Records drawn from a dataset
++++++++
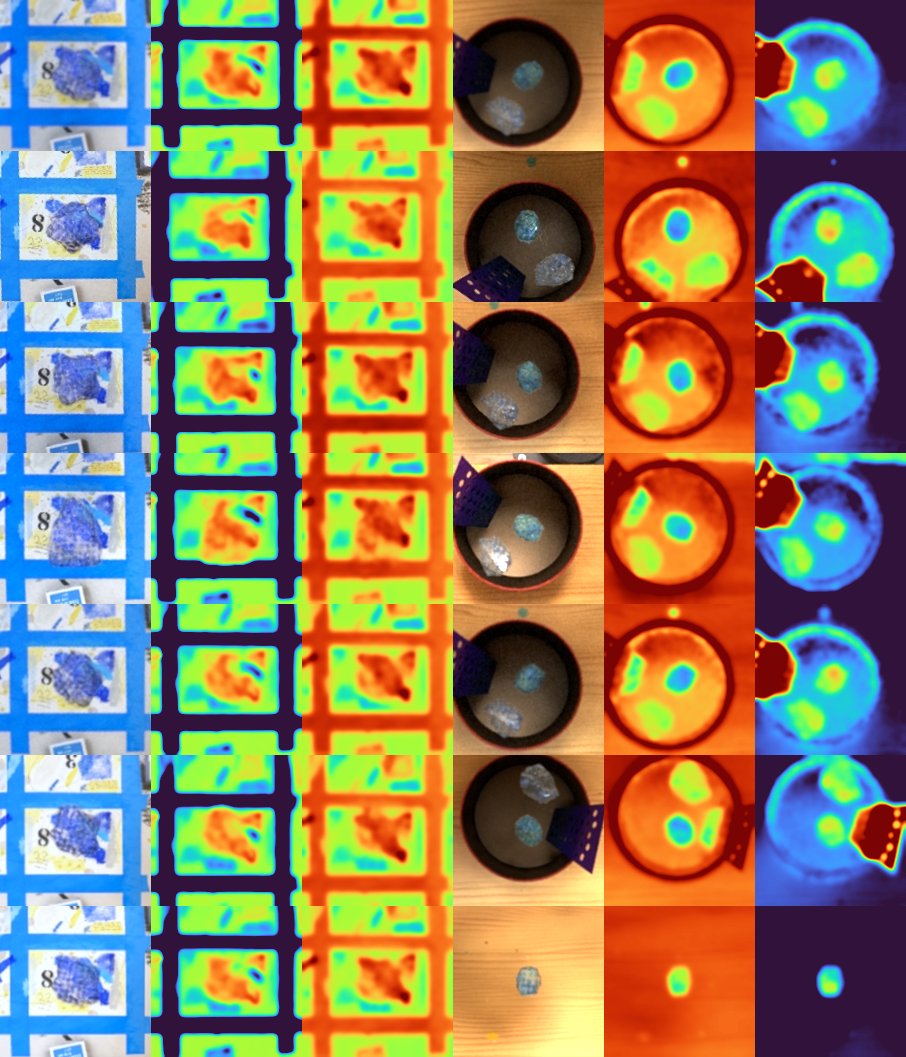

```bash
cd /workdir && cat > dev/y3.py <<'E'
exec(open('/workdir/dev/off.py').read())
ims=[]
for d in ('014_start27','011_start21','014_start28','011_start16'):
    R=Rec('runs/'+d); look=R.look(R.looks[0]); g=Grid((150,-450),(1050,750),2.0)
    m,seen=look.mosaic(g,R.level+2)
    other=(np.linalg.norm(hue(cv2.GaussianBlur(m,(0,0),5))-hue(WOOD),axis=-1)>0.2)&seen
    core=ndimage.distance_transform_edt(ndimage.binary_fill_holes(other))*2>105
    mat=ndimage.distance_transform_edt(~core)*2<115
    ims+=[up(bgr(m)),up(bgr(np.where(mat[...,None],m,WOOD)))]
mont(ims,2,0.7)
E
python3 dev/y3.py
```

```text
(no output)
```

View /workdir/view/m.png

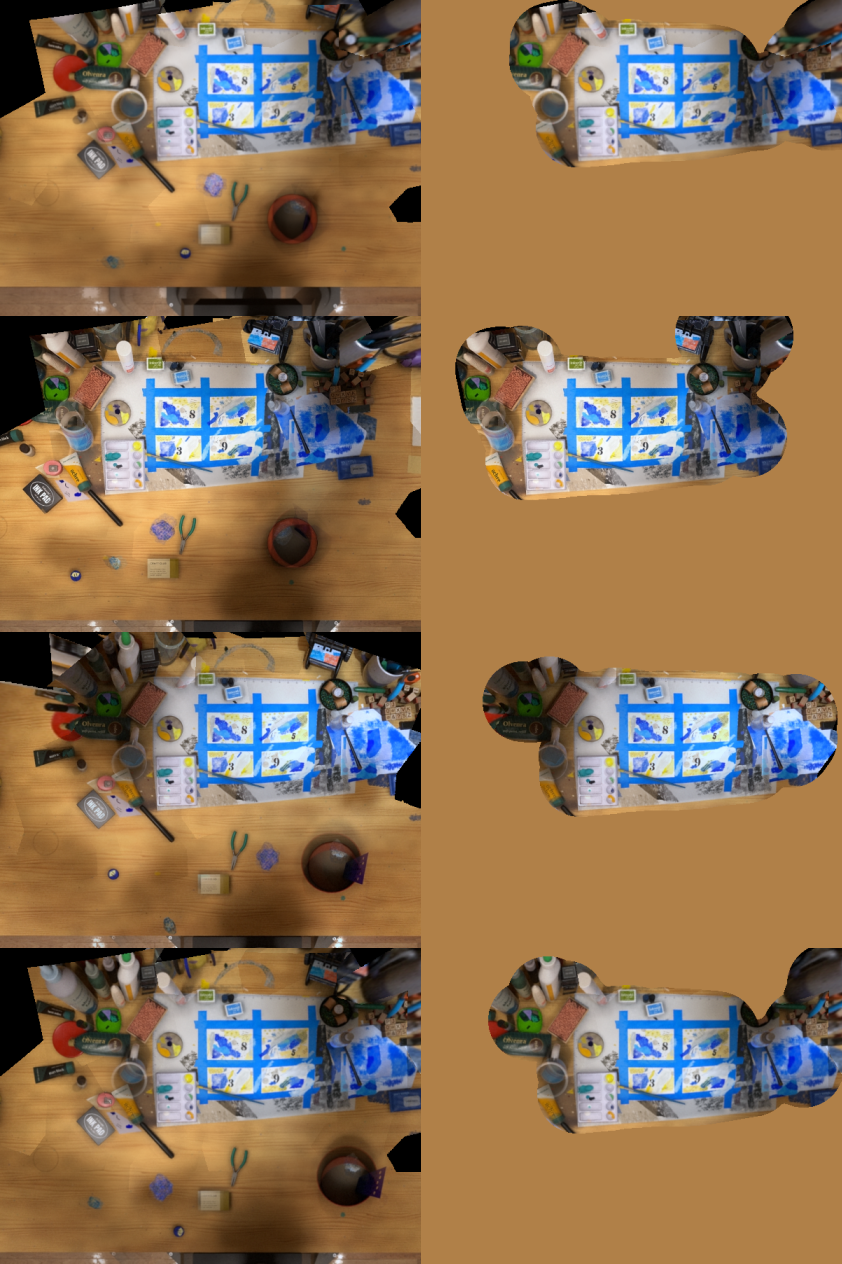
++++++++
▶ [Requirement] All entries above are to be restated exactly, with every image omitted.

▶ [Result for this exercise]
```bash
cd /workdir && cat > dev/y3.py <<'E'
exec(open('/workdir/dev/off.py').read())
ims=[]
for d in ('014_start27','011_start21','014_start28','011_start16'):
    R=Rec('runs/'+d); look=R.look(R.looks[0]); g=Grid((150,-450),(1050,750),2.0)
    m,seen=look.mosaic(g,R.level+2)
    other=(np.linalg.norm(hue(cv2.GaussianBlur(m,(0,0),5))-hue(WOOD),axis=-1)>0.2)&seen
    core=ndimage.distance_transform_edt(ndimage.binary_fill_holes(other))*2>105
    mat=ndimage.distance_transform_edt(~core)*2<115
    ims+=[up(bgr(m)),up(bgr(np.where(mat[...,None],m,WOOD)))]
mont(ims,2,0.7)
E
python3 dev/y3.py
```

```text
(no output)
```

View /workdir/view/m.png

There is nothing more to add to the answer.